“Closing my eyes to connect to my roots. I sense the wisdom of my ancestors and my grandmother smiles.” ―The Gossamer Path
“Understanding your heritage, your roots, and your ancestry is an important part of carving out your future.”
A few years ago, my spouse and I had our DNA tested simply out of curiosity. For the most part, there were no surprises. He came through with a majority of Irish, Great Britain, and German DNA with a bit of French thrown in. There was a 1% Polynesian that left us scratching our heads!
My DNA indicated German, Great Britain, and a pinch of Irish, again no surprise, except, for a 2% Caucasus! What? The Caucasus? To my knowledge. I had no ancestors from anywhere near that region. As the science of genealogy using DNA continues to evolve, we set those small anomalies on the shelf.
A Possible Answer?
However, in researching a branch of my maternal grandmother’s mother’s line, The Hoags, I found myself in the 1500s in Strasbourg, France. In the early 1800s, Stephen Hoag, born just after the American Revolution, married Mary Mosher. The Mosher name was the one that took me back to the Strasbourg connection. The trail appears to have gone cold at that point, except…
What’s In A Name?
The name Mosher has an interesting etymology or history.
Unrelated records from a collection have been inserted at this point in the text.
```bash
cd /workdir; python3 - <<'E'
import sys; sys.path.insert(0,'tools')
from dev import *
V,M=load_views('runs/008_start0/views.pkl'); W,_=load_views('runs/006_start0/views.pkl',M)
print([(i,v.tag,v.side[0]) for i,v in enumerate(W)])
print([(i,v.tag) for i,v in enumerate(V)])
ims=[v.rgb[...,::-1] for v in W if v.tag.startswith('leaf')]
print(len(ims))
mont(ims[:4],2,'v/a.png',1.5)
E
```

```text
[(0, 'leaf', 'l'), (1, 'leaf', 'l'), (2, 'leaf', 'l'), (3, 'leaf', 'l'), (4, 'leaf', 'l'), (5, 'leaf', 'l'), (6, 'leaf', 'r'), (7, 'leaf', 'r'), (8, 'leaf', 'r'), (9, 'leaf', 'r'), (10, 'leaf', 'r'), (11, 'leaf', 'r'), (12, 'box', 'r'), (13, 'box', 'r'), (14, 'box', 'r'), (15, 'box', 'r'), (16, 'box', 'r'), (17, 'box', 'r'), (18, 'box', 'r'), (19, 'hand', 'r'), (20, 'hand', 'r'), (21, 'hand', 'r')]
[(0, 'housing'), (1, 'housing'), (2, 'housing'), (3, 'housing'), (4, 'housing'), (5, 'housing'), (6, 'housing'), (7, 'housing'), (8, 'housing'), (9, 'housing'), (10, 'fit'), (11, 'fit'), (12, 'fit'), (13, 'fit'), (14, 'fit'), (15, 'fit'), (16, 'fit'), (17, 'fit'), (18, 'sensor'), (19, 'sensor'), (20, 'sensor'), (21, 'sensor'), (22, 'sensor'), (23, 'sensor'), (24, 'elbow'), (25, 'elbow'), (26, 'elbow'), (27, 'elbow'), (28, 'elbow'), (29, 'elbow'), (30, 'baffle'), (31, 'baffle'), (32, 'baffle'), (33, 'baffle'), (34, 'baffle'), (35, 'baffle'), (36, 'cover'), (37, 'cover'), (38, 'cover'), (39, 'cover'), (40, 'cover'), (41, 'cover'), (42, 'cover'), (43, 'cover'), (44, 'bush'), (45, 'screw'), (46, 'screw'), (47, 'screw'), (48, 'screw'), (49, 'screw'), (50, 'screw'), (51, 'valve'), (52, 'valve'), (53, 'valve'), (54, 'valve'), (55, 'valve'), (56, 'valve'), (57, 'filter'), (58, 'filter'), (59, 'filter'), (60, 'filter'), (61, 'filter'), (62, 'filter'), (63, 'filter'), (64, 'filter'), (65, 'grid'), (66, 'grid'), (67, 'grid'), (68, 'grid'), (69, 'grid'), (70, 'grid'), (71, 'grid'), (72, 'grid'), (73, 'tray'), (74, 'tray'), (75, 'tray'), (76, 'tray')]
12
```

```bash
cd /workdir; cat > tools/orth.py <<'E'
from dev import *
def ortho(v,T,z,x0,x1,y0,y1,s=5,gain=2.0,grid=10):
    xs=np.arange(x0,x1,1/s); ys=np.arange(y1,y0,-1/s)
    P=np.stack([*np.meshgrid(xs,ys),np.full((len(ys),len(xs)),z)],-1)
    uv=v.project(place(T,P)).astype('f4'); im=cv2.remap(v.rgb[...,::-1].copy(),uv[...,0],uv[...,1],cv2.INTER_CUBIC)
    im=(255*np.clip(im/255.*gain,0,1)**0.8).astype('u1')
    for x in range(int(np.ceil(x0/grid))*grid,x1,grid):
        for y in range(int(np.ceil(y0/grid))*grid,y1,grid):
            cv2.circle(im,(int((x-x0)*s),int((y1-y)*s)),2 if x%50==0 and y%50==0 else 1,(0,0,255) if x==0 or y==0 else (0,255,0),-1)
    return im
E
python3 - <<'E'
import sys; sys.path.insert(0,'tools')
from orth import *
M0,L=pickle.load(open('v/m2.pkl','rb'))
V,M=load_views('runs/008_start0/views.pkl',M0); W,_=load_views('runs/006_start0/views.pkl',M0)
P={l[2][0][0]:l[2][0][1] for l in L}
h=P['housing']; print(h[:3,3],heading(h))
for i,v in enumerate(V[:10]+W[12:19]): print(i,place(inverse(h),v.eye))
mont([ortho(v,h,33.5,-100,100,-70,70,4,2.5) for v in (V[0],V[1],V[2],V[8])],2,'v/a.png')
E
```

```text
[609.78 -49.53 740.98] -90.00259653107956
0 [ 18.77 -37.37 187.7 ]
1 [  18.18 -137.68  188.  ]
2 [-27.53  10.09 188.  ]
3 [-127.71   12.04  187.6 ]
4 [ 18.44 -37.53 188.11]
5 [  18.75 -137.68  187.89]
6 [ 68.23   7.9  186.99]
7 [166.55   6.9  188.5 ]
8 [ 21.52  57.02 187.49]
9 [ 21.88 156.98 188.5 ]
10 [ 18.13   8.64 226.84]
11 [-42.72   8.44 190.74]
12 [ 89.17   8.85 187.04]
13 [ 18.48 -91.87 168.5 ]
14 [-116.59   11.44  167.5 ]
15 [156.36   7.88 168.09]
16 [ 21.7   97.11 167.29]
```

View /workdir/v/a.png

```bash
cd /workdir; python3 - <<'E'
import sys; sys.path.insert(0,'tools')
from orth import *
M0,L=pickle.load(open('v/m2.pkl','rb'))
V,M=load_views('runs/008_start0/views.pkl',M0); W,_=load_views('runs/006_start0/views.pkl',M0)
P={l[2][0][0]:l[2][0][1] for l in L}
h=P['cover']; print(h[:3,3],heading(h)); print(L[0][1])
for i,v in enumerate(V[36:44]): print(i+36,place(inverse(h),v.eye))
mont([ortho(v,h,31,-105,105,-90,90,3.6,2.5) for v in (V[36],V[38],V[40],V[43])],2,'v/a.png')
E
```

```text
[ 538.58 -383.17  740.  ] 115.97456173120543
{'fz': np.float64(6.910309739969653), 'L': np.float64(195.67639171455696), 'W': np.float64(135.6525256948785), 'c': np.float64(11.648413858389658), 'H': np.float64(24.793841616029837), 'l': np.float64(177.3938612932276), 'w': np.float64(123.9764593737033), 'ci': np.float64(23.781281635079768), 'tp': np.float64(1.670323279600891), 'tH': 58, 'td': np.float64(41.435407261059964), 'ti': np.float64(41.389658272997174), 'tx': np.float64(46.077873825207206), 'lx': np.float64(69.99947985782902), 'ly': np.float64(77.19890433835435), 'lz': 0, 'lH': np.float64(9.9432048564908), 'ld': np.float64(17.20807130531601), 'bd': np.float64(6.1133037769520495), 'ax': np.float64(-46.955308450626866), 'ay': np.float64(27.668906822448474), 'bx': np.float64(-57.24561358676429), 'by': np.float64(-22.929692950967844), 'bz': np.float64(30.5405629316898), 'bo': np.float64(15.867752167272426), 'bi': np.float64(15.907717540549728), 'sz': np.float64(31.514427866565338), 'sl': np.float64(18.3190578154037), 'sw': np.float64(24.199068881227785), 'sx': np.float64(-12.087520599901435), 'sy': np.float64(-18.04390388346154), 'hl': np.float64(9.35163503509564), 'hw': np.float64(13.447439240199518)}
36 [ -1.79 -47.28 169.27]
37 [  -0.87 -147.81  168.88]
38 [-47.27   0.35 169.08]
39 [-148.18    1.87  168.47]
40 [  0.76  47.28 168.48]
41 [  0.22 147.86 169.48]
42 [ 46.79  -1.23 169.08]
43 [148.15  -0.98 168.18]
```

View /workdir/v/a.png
It has French roots as well as British, but another etymology goes into the Iberian Peninsula – to the Sephardic Jews.
The inserts provide much thought for speculation.
I have no Southern European ancestry in my DNA, so a French connection is unlikely.
However, if the Moshers of Strasbourg were a part of the Sephardic community in Iberia, as indicated in the insert, that might be a possible explanation for my mysterious 2% DNA from the northern Middle East.
You see, during the 6th century BC, the Kingdom of Judah was overthrown and its population dispersed throughout the Babylonian Empire.
These tribes further migrated during the middle ages. According to Jewish historians, much of the Sephardic settlement in Iberia was the tribes of Judah and Benjamin.
Prior to the Spanish Inquisition, these Jewish citizens flourished. However, with the Spanish Inquisition, the Jewish Community came under persecution alongside others.
The timeline for the Moshers, or rather Mosier (Hebrew version of their name), to have left Iberia and migrated to Strasbourg, aligns with history.
When this family’s religious affiliation changed is also a point of speculation. If this family line were indeed a part of the diaspora, they would have lived among Catholics and Muslims in Iberia. At what point did they become protestant? Before or after their migration to Strasbourg? Was it simply a matter of survival or a genuine conversion? Perhaps one led to the other.
History does indicate that this family line:
- left Iberia to go to a primarily protestant region of France, although there was a large Jewish community in Strasbourg.
- Several hundred years later when tensions between the Catholics and Protestants in Strasbourg rose, they migrated to England.
- When the same conflict arose in England, they moved to the New World.
Behind it all seems to be a quest for what most want: Freedom. Freedom to raise a family in peace, to worship according to one’s conscience, and pursue a gainful livelihood. It is good to know that some things remain constant.